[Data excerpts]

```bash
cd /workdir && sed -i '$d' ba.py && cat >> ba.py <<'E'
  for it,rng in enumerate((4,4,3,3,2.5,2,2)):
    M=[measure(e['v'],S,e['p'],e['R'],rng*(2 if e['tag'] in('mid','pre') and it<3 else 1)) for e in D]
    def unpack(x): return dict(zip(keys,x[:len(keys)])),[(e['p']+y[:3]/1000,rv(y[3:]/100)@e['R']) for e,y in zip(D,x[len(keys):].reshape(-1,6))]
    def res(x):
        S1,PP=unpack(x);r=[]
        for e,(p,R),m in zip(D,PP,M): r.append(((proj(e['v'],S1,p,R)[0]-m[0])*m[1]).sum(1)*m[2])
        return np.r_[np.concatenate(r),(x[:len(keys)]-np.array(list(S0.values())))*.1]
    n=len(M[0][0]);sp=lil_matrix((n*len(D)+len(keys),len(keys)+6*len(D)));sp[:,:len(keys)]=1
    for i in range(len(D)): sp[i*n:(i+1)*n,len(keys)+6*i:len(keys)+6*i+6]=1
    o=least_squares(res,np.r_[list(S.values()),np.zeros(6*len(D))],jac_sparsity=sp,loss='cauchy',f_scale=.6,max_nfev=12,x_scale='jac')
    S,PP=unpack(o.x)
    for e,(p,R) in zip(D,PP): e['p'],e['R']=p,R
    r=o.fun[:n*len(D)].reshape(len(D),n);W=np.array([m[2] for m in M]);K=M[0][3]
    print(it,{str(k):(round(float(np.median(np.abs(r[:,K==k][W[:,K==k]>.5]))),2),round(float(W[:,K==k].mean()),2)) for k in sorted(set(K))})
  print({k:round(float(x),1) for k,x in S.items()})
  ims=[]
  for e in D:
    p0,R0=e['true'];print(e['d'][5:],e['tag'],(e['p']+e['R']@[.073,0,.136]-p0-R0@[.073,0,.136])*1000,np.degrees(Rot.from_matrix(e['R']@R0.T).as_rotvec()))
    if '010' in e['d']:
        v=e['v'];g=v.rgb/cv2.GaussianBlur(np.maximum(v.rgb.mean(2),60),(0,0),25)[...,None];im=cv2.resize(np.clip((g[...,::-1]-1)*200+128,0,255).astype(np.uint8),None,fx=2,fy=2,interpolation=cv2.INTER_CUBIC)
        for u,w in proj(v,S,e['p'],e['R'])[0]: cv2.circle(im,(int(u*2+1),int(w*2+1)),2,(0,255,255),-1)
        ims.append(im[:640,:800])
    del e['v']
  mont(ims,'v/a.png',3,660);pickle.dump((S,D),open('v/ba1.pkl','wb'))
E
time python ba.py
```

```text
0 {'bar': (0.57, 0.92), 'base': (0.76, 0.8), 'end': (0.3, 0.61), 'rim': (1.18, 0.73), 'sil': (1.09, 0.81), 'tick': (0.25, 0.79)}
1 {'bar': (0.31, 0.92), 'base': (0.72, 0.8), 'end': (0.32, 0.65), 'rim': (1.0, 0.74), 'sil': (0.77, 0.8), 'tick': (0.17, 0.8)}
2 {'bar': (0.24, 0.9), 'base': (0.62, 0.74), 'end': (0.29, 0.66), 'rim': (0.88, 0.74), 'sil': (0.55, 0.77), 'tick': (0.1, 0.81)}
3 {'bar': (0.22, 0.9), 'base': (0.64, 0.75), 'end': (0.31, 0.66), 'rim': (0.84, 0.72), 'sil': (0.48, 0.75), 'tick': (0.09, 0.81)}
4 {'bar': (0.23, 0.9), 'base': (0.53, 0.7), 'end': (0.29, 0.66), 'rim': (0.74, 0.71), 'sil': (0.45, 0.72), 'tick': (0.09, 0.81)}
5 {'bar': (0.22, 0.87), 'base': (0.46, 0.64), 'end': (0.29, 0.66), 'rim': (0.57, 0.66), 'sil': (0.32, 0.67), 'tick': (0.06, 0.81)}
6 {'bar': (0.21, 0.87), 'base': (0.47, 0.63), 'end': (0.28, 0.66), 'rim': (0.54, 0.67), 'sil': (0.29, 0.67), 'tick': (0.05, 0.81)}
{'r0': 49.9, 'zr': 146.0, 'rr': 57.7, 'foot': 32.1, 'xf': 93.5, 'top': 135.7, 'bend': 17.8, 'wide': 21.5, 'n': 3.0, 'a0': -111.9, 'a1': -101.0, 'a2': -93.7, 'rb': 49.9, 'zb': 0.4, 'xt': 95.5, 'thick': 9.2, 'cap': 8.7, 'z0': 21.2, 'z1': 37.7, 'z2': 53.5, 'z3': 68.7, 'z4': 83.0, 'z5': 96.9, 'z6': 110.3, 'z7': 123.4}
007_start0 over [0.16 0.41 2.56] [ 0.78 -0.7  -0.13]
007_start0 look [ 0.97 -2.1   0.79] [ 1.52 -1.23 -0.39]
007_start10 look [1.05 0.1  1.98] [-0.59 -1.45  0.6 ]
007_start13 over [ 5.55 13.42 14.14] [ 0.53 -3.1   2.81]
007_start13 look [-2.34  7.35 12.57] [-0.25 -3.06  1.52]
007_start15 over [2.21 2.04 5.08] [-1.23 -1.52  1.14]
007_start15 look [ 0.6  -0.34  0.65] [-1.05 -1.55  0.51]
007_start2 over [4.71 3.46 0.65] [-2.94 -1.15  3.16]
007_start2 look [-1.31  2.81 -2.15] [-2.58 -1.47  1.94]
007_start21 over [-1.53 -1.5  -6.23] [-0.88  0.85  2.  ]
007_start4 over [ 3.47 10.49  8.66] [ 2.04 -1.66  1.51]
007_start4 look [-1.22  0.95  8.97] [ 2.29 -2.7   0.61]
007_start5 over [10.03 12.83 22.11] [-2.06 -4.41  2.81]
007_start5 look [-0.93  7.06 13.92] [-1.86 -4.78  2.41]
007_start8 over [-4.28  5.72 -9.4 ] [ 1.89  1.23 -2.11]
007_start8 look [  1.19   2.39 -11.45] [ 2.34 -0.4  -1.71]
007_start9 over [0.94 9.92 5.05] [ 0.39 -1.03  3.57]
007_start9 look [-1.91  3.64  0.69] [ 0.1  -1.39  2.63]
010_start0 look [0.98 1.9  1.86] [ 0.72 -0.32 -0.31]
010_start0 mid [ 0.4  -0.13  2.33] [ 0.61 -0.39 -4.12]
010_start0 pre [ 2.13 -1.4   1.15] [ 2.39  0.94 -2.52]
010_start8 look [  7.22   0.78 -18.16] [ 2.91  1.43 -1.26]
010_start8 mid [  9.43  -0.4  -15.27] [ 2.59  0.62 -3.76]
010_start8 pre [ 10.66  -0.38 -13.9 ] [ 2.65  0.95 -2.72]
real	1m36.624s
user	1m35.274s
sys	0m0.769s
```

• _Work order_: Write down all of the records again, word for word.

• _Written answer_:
```bash
cd /workdir && sed -i '$d' ba.py && cat >> ba.py <<'E'
  for it,rng in enumerate((4,4,3,3,2.5,2,2)):
    M=[measure(e['v'],S,e['p'],e['R'],rng*(2 if e['tag'] in('mid','pre') and it<3 else 1)) for e in D]
    def unpack(x): return dict(zip(keys,x[:len(keys)])),[(e['p']+y[:3]/1000,rv(y[3:]/100)@e['R']) for e,y in zip(D,x[len(keys):].reshape(-1,6))]
    def res(x):
        S1,PP=unpack(x);r=[]
        for e,(p,R),m in zip(D,PP,M): r.append(((proj(e['v'],S1,p,R)[0]-m[0])*m[1]).sum(1)*m[2])
        return np.r_[np.concatenate(r),(x[:len(keys)]-np.array(list(S0.values())))*.1]
    n=len(M[0][0]);sp=lil_matrix((n*len(D)+len(keys),len(keys)+6*len(D)));sp[:,:len(keys)]=1
    for i in range(len(D)): sp[i*n:(i+1)*n,len(keys)+6*i:len(keys)+6*i+6]=1
    o=least_squares(res,np.r_[list(S.values()),np.zeros(6*len(D))],jac_sparsity=sp,loss='cauchy',f_scale=.6,max_nfev=12,x_scale='jac')
    S,PP=unpack(o.x)
    for e,(p,R) in zip(D,PP): e['p'],e['R']=p,R
    r=o.fun[:n*len(D)].reshape(len(D),n);W=np.array([m[2] for m in M]);K=M[0][3]
    print(it,{str(k):(round(float(np.median(np.abs(r[:,K==k][W[:,K==k]>.5]))),2),round(float(W[:,K==k].mean()),2)) for k in sorted(set(K))})
  print({k:round(float(x),1) for k,x in S.items()})
  ims=[]
  for e in D:
    p0,R0=e['true'];print(e['d'][5:],e['tag'],(e['p']+e['R']@[.073,0,.136]-p0-R0@[.073,0,.136])*1000,np.degrees(Rot.from_matrix(e['R']@R0.T).as_rotvec()))
    if '010' in e['d']:
        v=e['v'];g=v.rgb/cv2.GaussianBlur(np.maximum(v.rgb.mean(2),60),(0,0),25)[...,None];im=cv2.resize(np.clip((g[...,::-1]-1)*200+128,0,255).astype(np.uint8),None,fx=2,fy=2,interpolation=cv2.INTER_CUBIC)
        for u,w in proj(v,S,e['p'],e['R'])[0]: cv2.circle(im,(int(u*2+1),int(w*2+1)),2,(0,255,255),-1)
        ims.append(im[:640,:800])
    del e['v']
  mont(ims,'v/a.png',3,660);pickle.dump((S,D),open('v/ba1.pkl','wb'))
E
time python ba.py
```

```text
0 {'bar': (0.57, 0.92), 'base': (0.76, 0.8), 'end': (0.3, 0.61), 'rim': (1.18, 0.73), 'sil': (1.09, 0.81), 'tick': (0.25, 0.79)}
1 {'bar': (0.31, 0.92), 'base': (0.72, 0.8), 'end': (0.32, 0.65), 'rim': (1.0, 0.74), 'sil': (0.77, 0.8), 'tick': (0.17, 0.8)}
2 {'bar': (0.24, 0.9), 'base': (0.62, 0.74), 'end': (0.29, 0.66), 'rim': (0.88, 0.74), 'sil': (0.55, 0.77), 'tick': (0.1, 0.81)}
3 {'bar': (0.22, 0.9), 'base': (0.64, 0.75), 'end': (0.31, 0.66), 'rim': (0.84, 0.72), 'sil': (0.48, 0.75), 'tick': (0.09, 0.81)}
4 {'bar': (0.23, 0.9), 'base': (0.53, 0.7), 'end': (0.29, 0.66), 'rim': (0.74, 0.71), 'sil': (0.45, 0.72), 'tick': (0.09, 0.81)}
5 {'bar': (0.22, 0.87), 'base': (0.46, 0.64), 'end': (0.29, 0.66), 'rim': (0.57, 0.66), 'sil': (0.32, 0.67), 'tick': (0.06, 0.81)}
6 {'bar': (0.21, 0.87), 'base': (0.47, 0.63), 'end': (0.28, 0.66), 'rim': (0.54, 0.67), 'sil': (0.29, 0.67), 'tick': (0.05, 0.81)}
{'r0': 49.9, 'zr': 146.0, 'rr': 57.7, 'foot': 32.1, 'xf': 93.5, 'top': 135.7, 'bend': 17.8, 'wide': 21.5, 'n': 3.0, 'a0': -111.9, 'a1': -101.0, 'a2': -93.7, 'rb': 49.9, 'zb': 0.4, 'xt': 95.5, 'thick': 9.2, 'cap': 8.7, 'z0': 21.2, 'z1': 37.7, 'z2': 53.5, 'z3': 68.7, 'z4': 83.0, 'z5': 96.9, 'z6': 110.3, 'z7': 123.4}
007_start0 over [0.16 0.41 2.56] [ 0.78 -0.7  -0.13]
007_start0 look [ 0.97 -2.1   0.79] [ 1.52 -1.23 -0.39]
007_start10 look [1.05 0.1  1.98] [-0.59 -1.45  0.6 ]
007_start13 over [ 5.55 13.42 14.14] [ 0.53 -3.1   2.81]
007_start13 look [-2.34  7.35 12.57] [-0.25 -3.06  1.52]
007_start15 over [2.21 2.04 5.08] [-1.23 -1.52  1.14]
007_start15 look [ 0.6  -0.34  0.65] [-1.05 -1.55  0.51]
007_start2 over [4.71 3.46 0.65] [-2.94 -1.15  3.16]
007_start2 look [-1.31  2.81 -2.15] [-2.58 -1.47  1.94]
007_start21 over [-1.53 -1.5  -6.23] [-0.88  0.85  2.  ]
007_start4 over [ 3.47 10.49  8.66] [ 2.04 -1.66  1.51]
007_start4 look [-1.22  0.95  8.97] [ 2.29 -2.7   0.61]
007_start5 over [10.03 12.83 22.11] [-2.06 -4.41  2.81]
007_start5 look [-0.93  7.06 13.92] [-1.86 -4.78  2.41]
007_start8 over [-4.28  5.72 -9.4 ] [ 1.89  1.23 -2.11]
007_start8 look [  1.19   2.39 -11.45] [ 2.34 -0.4  -1.71]
007_start9 over [0.94 9.92 5.05] [ 0.39 -1.03  3.57]
007_start9 look [-1.91  3.64  0.69] [ 0.1  -1.39  2.63]
010_start0 look [0.98 1.9  1.86] [ 0.72 -0.32 -0.31]
010_start0 mid [ 0.4  -0.13  2.33] [ 0.61 -0.39 -4.12]
010_start0 pre [ 2.13 -1.4   1.15] [ 2.39  0.94 -2.52]
010_start8 look [  7.22   0.78 -18.16] [ 2.91  1.43 -1.26]
010_start8 mid [  9.43  -0.4  -15.27] [ 2.59  0.62 -3.76]
010_start8 pre [ 10.66  -0.38 -13.9 ] [ 2.65  0.95 -2.72]
real	1m36.624s
user	1m35.274s
sys	0m0.769s
```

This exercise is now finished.